Article01.htmlMany people in the UK, in fact as many as one in three UK taxpayers have paid too much tax!
The Taxation People, are a forward thinking online accountancy service that specialise in helping people who might be eligible for a tax refund. They offer a online service, with a simple and easy to follow process that will get you the refund you are entitled to.
I would urge you to check out
The Taxation People, where if you have been or are currently employed
The Taxation People can help you get a Tax Refund.
The Taxation People are a trading name of Greer & Taylor LLP a respected and trusted accountancy service provider who offers a number of online services. Initially they are only offeering the Tax Refund service that can be found at www.thetaxationpeople.com, but Greer & Taylor LLP are about to lauch a cost effective Self Assesment Service, keep an eye on www.greer-taylor.com for more information.
Homeowner LoansAnother bill has just landed through the letterbox and your still haven`t paid the monthly direct debt to the utility firm. You`ll have to sort out funds for your credit cards next week and then there are the catalogue payments to make. It`s the same story each and every month where you struggle to keep on top of your regular payments. Having taken out dribs and drabs of loads over the last few years you now have to pay a number of companies back. What if you could amalgamate all of your loans into one fixed monthly payment? Suppose you could reduce the amount that you pay each month by spreading the payments over a longer period of time. Look into the various
Homeowner Loansthat are available at the moment and you could end up paying less in repayments each and every month. Price comparison sites are the places to look if you want one of the
Homeowner Loans. They`ll scour the marketplace searching for
Homeowner Loansthat will suit your individual needs. Combine all of your debts into one slightly larger loan amount and you should have more money each month that can be put away for a rainy day.

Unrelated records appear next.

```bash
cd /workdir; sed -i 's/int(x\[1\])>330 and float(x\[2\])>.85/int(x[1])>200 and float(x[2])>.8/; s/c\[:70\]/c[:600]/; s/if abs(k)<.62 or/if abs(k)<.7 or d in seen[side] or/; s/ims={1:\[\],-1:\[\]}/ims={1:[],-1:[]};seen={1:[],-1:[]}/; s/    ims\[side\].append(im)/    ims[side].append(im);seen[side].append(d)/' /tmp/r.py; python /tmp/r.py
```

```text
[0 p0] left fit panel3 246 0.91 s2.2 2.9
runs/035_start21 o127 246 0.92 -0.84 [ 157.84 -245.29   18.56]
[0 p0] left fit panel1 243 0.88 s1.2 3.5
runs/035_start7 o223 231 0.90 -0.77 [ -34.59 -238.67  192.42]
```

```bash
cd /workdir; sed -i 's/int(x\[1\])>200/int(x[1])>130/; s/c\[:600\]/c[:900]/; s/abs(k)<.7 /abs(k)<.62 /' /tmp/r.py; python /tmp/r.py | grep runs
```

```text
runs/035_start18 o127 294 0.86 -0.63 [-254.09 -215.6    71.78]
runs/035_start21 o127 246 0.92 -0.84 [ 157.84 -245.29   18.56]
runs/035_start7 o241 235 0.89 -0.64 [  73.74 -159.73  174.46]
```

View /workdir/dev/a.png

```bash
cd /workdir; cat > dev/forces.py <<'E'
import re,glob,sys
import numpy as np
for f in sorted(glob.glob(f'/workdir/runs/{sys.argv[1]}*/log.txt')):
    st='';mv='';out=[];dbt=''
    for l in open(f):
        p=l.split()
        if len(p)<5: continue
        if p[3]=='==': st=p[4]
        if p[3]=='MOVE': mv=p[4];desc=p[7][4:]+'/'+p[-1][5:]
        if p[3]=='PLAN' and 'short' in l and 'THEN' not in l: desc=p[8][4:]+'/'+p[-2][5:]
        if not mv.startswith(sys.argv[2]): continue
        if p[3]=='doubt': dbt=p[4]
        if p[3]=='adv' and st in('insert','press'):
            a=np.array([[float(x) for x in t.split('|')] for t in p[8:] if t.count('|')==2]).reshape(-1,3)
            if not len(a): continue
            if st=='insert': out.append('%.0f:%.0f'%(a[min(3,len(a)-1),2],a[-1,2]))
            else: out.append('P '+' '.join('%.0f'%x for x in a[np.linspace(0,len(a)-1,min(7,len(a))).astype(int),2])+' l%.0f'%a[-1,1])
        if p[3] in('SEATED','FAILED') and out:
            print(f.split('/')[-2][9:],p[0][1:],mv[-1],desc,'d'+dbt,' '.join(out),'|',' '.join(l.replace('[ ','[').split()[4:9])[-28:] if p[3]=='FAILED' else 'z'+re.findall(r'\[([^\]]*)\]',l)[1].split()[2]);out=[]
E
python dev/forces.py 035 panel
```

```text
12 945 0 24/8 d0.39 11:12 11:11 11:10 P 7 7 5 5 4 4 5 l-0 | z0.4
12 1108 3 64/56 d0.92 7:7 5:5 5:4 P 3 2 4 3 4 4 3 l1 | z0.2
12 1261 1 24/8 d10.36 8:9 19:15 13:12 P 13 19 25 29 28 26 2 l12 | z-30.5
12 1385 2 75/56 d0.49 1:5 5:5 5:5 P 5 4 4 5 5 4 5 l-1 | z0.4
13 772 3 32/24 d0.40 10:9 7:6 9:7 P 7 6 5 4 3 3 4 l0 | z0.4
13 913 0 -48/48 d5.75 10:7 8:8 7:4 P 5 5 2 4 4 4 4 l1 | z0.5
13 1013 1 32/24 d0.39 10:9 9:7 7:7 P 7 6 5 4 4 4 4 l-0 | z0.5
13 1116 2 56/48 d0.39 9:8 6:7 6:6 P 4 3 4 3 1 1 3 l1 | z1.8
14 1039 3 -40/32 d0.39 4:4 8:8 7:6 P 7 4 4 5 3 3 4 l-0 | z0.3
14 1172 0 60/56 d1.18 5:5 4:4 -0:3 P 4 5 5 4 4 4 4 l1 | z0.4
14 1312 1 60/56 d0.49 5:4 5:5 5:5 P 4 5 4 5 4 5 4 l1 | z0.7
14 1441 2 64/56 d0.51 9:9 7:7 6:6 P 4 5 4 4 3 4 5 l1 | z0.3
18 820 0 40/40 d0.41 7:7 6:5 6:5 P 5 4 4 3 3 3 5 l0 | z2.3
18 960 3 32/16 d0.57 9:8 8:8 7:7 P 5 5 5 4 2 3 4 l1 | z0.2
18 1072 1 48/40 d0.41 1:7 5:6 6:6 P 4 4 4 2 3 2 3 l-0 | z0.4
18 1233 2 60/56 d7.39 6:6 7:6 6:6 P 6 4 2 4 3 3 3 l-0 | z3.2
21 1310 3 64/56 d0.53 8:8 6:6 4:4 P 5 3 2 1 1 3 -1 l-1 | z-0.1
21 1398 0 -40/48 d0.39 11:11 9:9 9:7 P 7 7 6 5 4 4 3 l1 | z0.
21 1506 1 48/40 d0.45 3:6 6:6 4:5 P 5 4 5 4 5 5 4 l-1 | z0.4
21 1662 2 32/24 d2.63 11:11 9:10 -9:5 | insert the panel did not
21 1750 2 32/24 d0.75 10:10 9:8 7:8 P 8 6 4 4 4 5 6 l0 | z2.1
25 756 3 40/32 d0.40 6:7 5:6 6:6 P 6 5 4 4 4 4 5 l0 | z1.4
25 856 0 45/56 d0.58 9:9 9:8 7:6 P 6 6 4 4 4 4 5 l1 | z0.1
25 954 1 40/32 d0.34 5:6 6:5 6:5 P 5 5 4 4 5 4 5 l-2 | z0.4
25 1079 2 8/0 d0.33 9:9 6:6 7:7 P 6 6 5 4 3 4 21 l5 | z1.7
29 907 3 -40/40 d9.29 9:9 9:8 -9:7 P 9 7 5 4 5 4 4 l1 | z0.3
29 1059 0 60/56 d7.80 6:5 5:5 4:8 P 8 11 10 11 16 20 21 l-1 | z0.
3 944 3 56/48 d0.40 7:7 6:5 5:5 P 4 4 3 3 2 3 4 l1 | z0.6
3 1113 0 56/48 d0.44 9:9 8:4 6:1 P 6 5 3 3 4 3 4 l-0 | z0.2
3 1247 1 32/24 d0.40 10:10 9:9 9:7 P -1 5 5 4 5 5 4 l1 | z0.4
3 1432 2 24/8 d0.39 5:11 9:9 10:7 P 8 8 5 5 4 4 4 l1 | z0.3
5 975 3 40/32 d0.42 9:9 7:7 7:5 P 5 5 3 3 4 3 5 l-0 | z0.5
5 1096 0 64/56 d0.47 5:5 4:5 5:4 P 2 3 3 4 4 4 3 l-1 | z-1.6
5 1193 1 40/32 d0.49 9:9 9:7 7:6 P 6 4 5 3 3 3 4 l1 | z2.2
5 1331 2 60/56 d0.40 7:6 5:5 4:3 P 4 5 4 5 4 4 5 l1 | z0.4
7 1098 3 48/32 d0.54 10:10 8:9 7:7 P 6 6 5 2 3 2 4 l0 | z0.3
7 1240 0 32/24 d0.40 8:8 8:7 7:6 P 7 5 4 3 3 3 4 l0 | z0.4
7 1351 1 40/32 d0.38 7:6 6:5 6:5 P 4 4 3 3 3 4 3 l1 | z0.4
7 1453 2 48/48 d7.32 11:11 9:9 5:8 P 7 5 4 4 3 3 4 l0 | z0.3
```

Now that you have some money burning a hole in your pocket and the stock market is going up you have decided to buy some stock or maybe a mutual fund, but you have the momentous decisions to what to buy.
At this point you have three decisions to make besides which equity to buy:
1. How much to buy.
2. When to buy.
3. When to sell.
Which of these is the most important decision? Let me tell you this as a professional trader. What to buy and when to buy are the two least important of these decisions. Maybe only 10%. I know that comes as a shock to you because everyone is trying to find that one perfect stock that will make him a millionaire almost immediately. It`s not going to happen.
Trading is an occupation. Just like the business or profession you are in now it takes time to learn. There are certain basic rules that apply to every occupation. Most brokers and financial planners don`t know them, but as a former floor trader I had to learn them or I could not have survived.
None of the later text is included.